This week, as I was working on Sunday’s message, “Our Rest” based on Hebrews 4:1-13, my mind wandered back to 1975 and a living room in Bethesda, Maryland. It was the home of a good friend named John whose parents had invited several of us to dinner with a professor of church history from Gordon Conwell Theological Seminary. Now at that time none of us around the table had any plans of going to seminary. In fact, none of us knew that the professor would be there. All any of us knew was that we wanted to hang with John, and the rite of passage was coming to a Sunday evening dinner with his parents.
Until this week I hadn’t thought about that dinner in years, but it’s one I’ll never forget. It isn’t the food that makes that night memorable. It isn’t the hospitality. It isn’t what Dr. Lovelace had to say. What makes it one of those memorable moments is what I saw Dr. Lovelace doing prior to the meal. As we sat around the living room talking, Dr. Lovelace was in the same room relaxing. He was reading The Washington Post and playing the piano at the same time! I’ve never seen anyone do that before or since. With The Washington Post editorial page spread out in front of him on the baby grand piano, he played Bach, Beethoven and the works of other classical composers. Have you ever seen anyone read the paper and play the piano at the same time? It seems inconceivable that someone could relax in that way.
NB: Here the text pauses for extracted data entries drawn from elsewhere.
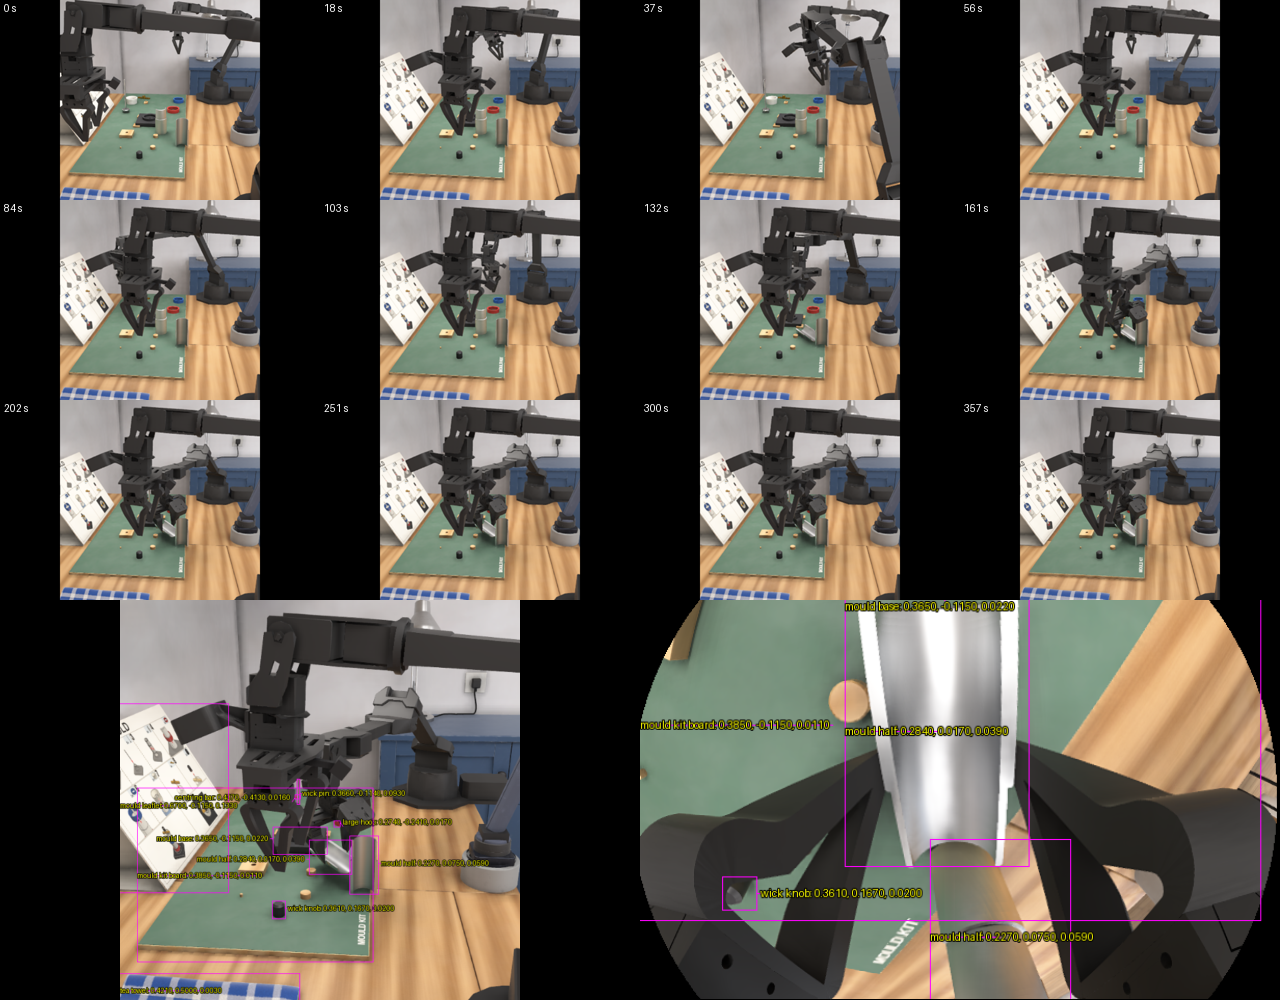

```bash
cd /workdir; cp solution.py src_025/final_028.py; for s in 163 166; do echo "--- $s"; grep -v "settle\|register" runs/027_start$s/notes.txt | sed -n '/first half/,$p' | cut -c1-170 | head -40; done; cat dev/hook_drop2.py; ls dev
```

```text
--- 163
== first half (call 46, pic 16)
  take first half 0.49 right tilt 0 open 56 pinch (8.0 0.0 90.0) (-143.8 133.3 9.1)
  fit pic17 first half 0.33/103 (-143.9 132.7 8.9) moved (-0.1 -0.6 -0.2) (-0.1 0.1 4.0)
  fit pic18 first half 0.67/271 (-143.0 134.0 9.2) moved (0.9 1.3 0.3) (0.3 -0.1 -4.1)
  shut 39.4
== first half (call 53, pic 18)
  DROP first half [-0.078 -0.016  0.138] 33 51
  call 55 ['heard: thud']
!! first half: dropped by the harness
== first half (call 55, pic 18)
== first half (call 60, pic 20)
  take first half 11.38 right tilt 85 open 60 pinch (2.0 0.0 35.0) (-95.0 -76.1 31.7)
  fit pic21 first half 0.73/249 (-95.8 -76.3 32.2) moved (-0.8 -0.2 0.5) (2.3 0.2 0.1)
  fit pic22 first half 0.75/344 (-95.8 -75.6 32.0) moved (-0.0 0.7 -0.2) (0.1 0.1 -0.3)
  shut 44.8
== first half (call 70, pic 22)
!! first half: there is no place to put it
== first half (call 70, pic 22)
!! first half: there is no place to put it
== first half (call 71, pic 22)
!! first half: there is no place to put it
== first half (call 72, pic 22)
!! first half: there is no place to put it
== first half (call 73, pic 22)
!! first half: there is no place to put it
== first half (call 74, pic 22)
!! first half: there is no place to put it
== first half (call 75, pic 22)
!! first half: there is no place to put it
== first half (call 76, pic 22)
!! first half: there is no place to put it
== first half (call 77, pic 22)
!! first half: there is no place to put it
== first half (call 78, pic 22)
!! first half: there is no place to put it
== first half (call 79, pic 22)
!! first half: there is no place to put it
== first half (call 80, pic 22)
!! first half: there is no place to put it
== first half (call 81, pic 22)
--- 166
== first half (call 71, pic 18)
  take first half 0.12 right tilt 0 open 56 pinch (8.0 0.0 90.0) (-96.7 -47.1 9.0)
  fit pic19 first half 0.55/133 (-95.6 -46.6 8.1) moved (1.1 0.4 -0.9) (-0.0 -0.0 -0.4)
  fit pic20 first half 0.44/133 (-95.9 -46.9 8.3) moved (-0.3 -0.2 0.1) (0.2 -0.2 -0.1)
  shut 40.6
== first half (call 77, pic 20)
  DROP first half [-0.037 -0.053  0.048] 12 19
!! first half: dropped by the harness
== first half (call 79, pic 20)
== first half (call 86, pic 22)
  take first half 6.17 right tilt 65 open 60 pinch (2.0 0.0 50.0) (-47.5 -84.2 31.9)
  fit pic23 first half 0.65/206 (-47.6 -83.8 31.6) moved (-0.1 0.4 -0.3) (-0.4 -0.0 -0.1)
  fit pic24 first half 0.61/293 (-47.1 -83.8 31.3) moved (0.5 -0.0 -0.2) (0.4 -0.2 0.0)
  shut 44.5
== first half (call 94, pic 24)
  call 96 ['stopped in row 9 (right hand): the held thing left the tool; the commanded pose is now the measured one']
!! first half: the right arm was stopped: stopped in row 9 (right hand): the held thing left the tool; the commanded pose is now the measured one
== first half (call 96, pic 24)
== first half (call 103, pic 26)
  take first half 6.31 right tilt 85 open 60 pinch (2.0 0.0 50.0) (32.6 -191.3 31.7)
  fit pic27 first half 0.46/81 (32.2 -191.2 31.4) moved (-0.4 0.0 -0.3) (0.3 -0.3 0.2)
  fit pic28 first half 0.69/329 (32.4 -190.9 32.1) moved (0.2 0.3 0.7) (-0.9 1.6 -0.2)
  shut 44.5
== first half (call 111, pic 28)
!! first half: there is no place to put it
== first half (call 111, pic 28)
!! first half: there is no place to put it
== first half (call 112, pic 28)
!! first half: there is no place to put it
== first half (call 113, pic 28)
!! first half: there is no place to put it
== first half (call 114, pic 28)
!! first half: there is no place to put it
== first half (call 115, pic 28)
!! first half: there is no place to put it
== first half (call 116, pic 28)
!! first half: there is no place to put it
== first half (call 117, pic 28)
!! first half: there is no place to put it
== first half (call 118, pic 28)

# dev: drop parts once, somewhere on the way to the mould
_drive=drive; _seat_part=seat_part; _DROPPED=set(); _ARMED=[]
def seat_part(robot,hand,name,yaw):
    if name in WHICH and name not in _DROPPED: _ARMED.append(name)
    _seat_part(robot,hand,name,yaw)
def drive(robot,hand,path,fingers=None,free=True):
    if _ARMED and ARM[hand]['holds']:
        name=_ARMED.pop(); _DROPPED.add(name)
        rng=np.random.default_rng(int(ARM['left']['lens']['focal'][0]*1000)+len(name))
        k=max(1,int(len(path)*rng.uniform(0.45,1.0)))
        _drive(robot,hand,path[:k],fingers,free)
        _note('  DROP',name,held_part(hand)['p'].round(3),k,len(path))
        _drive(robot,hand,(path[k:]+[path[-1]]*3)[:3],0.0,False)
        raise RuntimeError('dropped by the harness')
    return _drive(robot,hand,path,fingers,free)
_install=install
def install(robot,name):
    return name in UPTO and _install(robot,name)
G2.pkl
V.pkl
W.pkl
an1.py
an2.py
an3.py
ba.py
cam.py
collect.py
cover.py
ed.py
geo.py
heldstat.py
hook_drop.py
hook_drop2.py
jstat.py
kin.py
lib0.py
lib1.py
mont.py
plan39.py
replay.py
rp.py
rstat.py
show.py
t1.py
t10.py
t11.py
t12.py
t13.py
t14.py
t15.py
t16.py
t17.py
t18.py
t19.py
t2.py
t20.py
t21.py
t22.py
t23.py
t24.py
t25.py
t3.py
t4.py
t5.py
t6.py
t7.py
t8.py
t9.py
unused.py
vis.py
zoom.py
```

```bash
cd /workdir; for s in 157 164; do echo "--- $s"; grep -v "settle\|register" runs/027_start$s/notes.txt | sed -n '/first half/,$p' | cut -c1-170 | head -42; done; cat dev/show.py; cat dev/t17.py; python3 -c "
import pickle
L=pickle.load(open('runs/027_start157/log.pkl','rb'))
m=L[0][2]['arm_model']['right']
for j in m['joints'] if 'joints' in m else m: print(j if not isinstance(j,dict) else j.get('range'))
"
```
A few years after that meal he authored a book that has been a “go-to” for Christian leaders for the last forty years. It’s titled, The Dynamics of Spiritual Life: An Evangelical Theology of Renewal. In it, Lovelace makes a statement that completely relates to what we are going to be studying this week. He says, “If we start each day with our personal security not resting on the accepting love of God and the sacrifice of Christ, but on our present achievements, such arguments will not quiet the human conscience and so we are inevitably moved to either discouragement and apathy or to a self-righteousness or some form of idolatry that tries to falsify the record to achieve some sense of peace. But the faith that is able to warm itself at the fire of God’s love and what Jesus has done for us instead of having to steal love from all these other sources will find the very root of it.”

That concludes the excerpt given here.